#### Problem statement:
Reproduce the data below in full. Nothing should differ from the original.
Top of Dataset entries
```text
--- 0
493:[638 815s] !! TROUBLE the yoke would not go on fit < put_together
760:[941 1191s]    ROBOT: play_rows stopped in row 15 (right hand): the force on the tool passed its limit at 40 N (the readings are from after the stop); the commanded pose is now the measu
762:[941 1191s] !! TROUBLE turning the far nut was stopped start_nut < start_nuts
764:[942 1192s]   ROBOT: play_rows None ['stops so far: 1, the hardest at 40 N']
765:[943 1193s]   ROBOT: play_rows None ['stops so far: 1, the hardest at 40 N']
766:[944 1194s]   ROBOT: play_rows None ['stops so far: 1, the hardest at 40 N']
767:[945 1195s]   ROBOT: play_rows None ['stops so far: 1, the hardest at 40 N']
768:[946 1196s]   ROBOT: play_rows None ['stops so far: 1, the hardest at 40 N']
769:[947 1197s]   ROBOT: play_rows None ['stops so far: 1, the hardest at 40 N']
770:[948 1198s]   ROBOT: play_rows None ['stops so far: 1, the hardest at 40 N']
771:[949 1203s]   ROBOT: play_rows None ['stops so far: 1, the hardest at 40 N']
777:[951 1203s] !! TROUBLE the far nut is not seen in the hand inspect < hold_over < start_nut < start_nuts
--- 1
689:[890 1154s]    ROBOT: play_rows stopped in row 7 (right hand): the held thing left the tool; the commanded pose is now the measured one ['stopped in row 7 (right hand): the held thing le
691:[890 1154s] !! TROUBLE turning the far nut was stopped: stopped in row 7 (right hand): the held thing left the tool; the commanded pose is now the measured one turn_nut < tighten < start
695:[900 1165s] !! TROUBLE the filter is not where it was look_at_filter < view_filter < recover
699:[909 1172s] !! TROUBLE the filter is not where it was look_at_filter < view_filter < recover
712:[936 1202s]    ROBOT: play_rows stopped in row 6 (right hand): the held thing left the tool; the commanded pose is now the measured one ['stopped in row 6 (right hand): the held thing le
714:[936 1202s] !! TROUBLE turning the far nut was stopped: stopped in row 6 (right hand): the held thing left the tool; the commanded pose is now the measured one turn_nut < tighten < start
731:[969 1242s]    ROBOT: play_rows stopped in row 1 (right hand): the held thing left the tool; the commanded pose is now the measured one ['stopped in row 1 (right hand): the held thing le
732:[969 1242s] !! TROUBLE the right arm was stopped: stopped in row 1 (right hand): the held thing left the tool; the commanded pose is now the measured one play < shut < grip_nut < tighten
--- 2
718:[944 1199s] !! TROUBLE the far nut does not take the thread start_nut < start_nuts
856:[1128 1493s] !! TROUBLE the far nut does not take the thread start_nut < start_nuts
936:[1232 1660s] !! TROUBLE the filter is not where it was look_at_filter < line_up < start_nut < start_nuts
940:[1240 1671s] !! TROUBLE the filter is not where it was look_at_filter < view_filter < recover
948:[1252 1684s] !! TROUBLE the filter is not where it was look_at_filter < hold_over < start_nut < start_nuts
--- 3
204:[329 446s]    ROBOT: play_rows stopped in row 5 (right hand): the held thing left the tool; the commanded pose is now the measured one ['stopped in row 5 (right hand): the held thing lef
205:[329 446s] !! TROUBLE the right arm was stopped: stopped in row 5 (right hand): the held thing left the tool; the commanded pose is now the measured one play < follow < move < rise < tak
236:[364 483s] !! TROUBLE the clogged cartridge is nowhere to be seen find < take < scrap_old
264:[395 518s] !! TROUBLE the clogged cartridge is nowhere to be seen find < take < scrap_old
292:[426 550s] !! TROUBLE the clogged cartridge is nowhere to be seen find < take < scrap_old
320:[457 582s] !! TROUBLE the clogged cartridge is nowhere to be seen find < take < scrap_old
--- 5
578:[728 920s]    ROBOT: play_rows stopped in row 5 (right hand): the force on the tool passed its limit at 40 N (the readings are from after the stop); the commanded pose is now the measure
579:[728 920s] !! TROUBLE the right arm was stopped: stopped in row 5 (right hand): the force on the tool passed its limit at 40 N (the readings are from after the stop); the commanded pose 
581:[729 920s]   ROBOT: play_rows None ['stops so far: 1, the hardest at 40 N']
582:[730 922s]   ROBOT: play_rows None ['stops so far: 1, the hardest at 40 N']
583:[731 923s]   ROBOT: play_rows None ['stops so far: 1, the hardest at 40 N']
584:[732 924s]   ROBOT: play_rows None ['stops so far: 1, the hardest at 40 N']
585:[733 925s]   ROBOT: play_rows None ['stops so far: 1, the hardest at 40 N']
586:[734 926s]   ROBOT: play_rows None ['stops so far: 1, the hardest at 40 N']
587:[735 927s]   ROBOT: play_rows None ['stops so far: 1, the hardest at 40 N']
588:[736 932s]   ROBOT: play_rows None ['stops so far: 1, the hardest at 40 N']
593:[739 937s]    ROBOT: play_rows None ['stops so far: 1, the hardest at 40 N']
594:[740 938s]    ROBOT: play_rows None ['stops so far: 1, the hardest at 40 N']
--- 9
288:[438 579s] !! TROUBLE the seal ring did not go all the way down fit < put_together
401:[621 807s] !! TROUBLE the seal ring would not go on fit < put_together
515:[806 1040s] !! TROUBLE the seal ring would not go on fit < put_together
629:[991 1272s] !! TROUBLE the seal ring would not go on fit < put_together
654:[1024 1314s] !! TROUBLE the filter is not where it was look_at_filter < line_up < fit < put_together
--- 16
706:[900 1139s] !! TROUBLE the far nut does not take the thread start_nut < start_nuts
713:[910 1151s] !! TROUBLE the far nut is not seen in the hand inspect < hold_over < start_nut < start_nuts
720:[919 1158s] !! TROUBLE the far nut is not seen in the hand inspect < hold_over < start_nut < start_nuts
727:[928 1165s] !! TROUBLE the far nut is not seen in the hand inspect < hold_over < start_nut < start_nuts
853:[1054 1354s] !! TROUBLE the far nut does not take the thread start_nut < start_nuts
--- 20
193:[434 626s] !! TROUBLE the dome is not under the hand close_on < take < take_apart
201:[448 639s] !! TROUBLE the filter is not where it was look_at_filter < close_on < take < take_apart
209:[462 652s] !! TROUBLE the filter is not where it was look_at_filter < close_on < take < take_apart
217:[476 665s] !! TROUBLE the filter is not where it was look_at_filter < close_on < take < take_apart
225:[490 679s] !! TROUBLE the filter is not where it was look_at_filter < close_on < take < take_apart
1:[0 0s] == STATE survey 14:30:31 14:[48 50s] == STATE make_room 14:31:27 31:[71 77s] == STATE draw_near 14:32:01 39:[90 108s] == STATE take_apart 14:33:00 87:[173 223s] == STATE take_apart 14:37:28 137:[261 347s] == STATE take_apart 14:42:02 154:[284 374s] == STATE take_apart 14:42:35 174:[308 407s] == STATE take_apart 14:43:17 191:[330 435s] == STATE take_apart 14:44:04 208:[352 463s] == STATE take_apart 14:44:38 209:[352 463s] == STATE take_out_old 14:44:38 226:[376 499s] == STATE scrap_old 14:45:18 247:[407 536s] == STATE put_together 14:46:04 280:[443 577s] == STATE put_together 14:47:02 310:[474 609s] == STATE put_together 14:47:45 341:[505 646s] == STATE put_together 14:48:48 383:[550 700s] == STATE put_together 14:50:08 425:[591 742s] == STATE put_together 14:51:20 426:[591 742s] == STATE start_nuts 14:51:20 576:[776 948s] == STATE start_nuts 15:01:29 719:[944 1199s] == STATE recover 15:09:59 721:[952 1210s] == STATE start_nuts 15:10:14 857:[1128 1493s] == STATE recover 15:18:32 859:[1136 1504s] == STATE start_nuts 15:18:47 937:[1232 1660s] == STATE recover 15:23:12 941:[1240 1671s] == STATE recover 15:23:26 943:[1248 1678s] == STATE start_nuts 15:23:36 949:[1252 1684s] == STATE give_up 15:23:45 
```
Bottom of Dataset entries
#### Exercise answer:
```text
--- 0
493:[638 815s] !! TROUBLE the yoke would not go on fit < put_together
760:[941 1191s]    ROBOT: play_rows stopped in row 15 (right hand): the force on the tool passed its limit at 40 N (the readings are from after the stop); the commanded pose is now the measu
762:[941 1191s] !! TROUBLE turning the far nut was stopped start_nut < start_nuts
764:[942 1192s]   ROBOT: play_rows None ['stops so far: 1, the hardest at 40 N']
765:[943 1193s]   ROBOT: play_rows None ['stops so far: 1, the hardest at 40 N']
766:[944 1194s]   ROBOT: play_rows None ['stops so far: 1, the hardest at 40 N']
767:[945 1195s]   ROBOT: play_rows None ['stops so far: 1, the hardest at 40 N']
768:[946 1196s]   ROBOT: play_rows None ['stops so far: 1, the hardest at 40 N']
769:[947 1197s]   ROBOT: play_rows None ['stops so far: 1, the hardest at 40 N']
770:[948 1198s]   ROBOT: play_rows None ['stops so far: 1, the hardest at 40 N']
771:[949 1203s]   ROBOT: play_rows None ['stops so far: 1, the hardest at 40 N']
777:[951 1203s] !! TROUBLE the far nut is not seen in the hand inspect < hold_over < start_nut < start_nuts
--- 1
689:[890 1154s]    ROBOT: play_rows stopped in row 7 (right hand): the held thing left the tool; the commanded pose is now the measured one ['stopped in row 7 (right hand): the held thing le
691:[890 1154s] !! TROUBLE turning the far nut was stopped: stopped in row 7 (right hand): the held thing left the tool; the commanded pose is now the measured one turn_nut < tighten < start
695:[900 1165s] !! TROUBLE the filter is not where it was look_at_filter < view_filter < recover
699:[909 1172s] !! TROUBLE the filter is not where it was look_at_filter < view_filter < recover
712:[936 1202s]    ROBOT: play_rows stopped in row 6 (right hand): the held thing left the tool; the commanded pose is now the measured one ['stopped in row 6 (right hand): the held thing le
714:[936 1202s] !! TROUBLE turning the far nut was stopped: stopped in row 6 (right hand): the held thing left the tool; the commanded pose is now the measured one turn_nut < tighten < start
731:[969 1242s]    ROBOT: play_rows stopped in row 1 (right hand): the held thing left the tool; the commanded pose is now the measured one ['stopped in row 1 (right hand): the held thing le
732:[969 1242s] !! TROUBLE the right arm was stopped: stopped in row 1 (right hand): the held thing left the tool; the commanded pose is now the measured one play < shut < grip_nut < tighten
--- 2
718:[944 1199s] !! TROUBLE the far nut does not take the thread start_nut < start_nuts
856:[1128 1493s] !! TROUBLE the far nut does not take the thread start_nut < start_nuts
936:[1232 1660s] !! TROUBLE the filter is not where it was look_at_filter < line_up < start_nut < start_nuts
940:[1240 1671s] !! TROUBLE the filter is not where it was look_at_filter < view_filter < recover
948:[1252 1684s] !! TROUBLE the filter is not where it was look_at_filter < hold_over < start_nut < start_nuts
--- 3
204:[329 446s]    ROBOT: play_rows stopped in row 5 (right hand): the held thing left the tool; the commanded pose is now the measured one ['stopped in row 5 (right hand): the held thing lef
205:[329 446s] !! TROUBLE the right arm was stopped: stopped in row 5 (right hand): the held thing left the tool; the commanded pose is now the measured one play < follow < move < rise < tak
236:[364 483s] !! TROUBLE the clogged cartridge is nowhere to be seen find < take < scrap_old
264:[395 518s] !! TROUBLE the clogged cartridge is nowhere to be seen find < take < scrap_old
292:[426 550s] !! TROUBLE the clogged cartridge is nowhere to be seen find < take < scrap_old
320:[457 582s] !! TROUBLE the clogged cartridge is nowhere to be seen find < take < scrap_old
--- 5
578:[728 920s]    ROBOT: play_rows stopped in row 5 (right hand): the force on the tool passed its limit at 40 N (the readings are from after the stop); the commanded pose is now the measure
579:[728 920s] !! TROUBLE the right arm was stopped: stopped in row 5 (right hand): the force on the tool passed its limit at 40 N (the readings are from after the stop); the commanded pose 
581:[729 920s]   ROBOT: play_rows None ['stops so far: 1, the hardest at 40 N']
582:[730 922s]   ROBOT: play_rows None ['stops so far: 1, the hardest at 40 N']
583:[731 923s]   ROBOT: play_rows None ['stops so far: 1, the hardest at 40 N']
584:[732 924s]   ROBOT: play_rows None ['stops so far: 1, the hardest at 40 N']
585:[733 925s]   ROBOT: play_rows None ['stops so far: 1, the hardest at 40 N']
586:[734 926s]   ROBOT: play_rows None ['stops so far: 1, the hardest at 40 N']
587:[735 927s]   ROBOT: play_rows None ['stops so far: 1, the hardest at 40 N']
588:[736 932s]   ROBOT: play_rows None ['stops so far: 1, the hardest at 40 N']
593:[739 937s]    ROBOT: play_rows None ['stops so far: 1, the hardest at 40 N']
594:[740 938s]    ROBOT: play_rows None ['stops so far: 1, the hardest at 40 N']
--- 9
288:[438 579s] !! TROUBLE the seal ring did not go all the way down fit < put_together
401:[621 807s] !! TROUBLE the seal ring would not go on fit < put_together
515:[806 1040s] !! TROUBLE the seal ring would not go on fit < put_together
629:[991 1272s] !! TROUBLE the seal ring would not go on fit < put_together
654:[1024 1314s] !! TROUBLE the filter is not where it was look_at_filter < line_up < fit < put_together
--- 16
706:[900 1139s] !! TROUBLE the far nut does not take the thread start_nut < start_nuts
713:[910 1151s] !! TROUBLE the far nut is not seen in the hand inspect < hold_over < start_nut < start_nuts
720:[919 1158s] !! TROUBLE the far nut is not seen in the hand inspect < hold_over < start_nut < start_nuts
727:[928 1165s] !! TROUBLE the far nut is not seen in the hand inspect < hold_over < start_nut < start_nuts
853:[1054 1354s] !! TROUBLE the far nut does not take the thread start_nut < start_nuts
--- 20
193:[434 626s] !! TROUBLE the dome is not under the hand close_on < take < take_apart
201:[448 639s] !! TROUBLE the filter is not where it was look_at_filter < close_on < take < take_apart
209:[462 652s] !! TROUBLE the filter is not where it was look_at_filter < close_on < take < take_apart
217:[476 665s] !! TROUBLE the filter is not where it was look_at_filter < close_on < take < take_apart
225:[490 679s] !! TROUBLE the filter is not where it was look_at_filter < close_on < take < take_apart
1:[0 0s] == STATE survey 14:30:31 14:[48 50s] == STATE make_room 14:31:27 31:[71 77s] == STATE draw_near 14:32:01 39:[90 108s] == STATE take_apart 14:33:00 87:[173 223s] == STATE take_apart 14:37:28 137:[261 347s] == STATE take_apart 14:42:02 154:[284 374s] == STATE take_apart 14:42:35 174:[308 407s] == STATE take_apart 14:43:17 191:[330 435s] == STATE take_apart 14:44:04 208:[352 463s] == STATE take_apart 14:44:38 209:[352 463s] == STATE take_out_old 14:44:38 226:[376 499s] == STATE scrap_old 14:45:18 247:[407 536s] == STATE put_together 14:46:04 280:[443 577s] == STATE put_together 14:47:02 310:[474 609s] == STATE put_together 14:47:45 341:[505 646s] == STATE put_together 14:48:48 383:[550 700s] == STATE put_together 14:50:08 425:[591 742s] == STATE put_together 14:51:20 426:[591 742s] == STATE start_nuts 14:51:20 576:[776 948s] == STATE start_nuts 15:01:29 719:[944 1199s] == STATE recover 15:09:59 721:[952 1210s] == STATE start_nuts 15:10:14 857:[1128 1493s] == STATE recover 15:18:32 859:[1136 1504s] == STATE start_nuts 15:18:47 937:[1232 1660s] == STATE recover 15:23:12 941:[1240 1671s] == STATE recover 15:23:26 943:[1248 1678s] == STATE start_nuts 15:23:36 949:[1252 1684s] == STATE give_up 15:23:45 
```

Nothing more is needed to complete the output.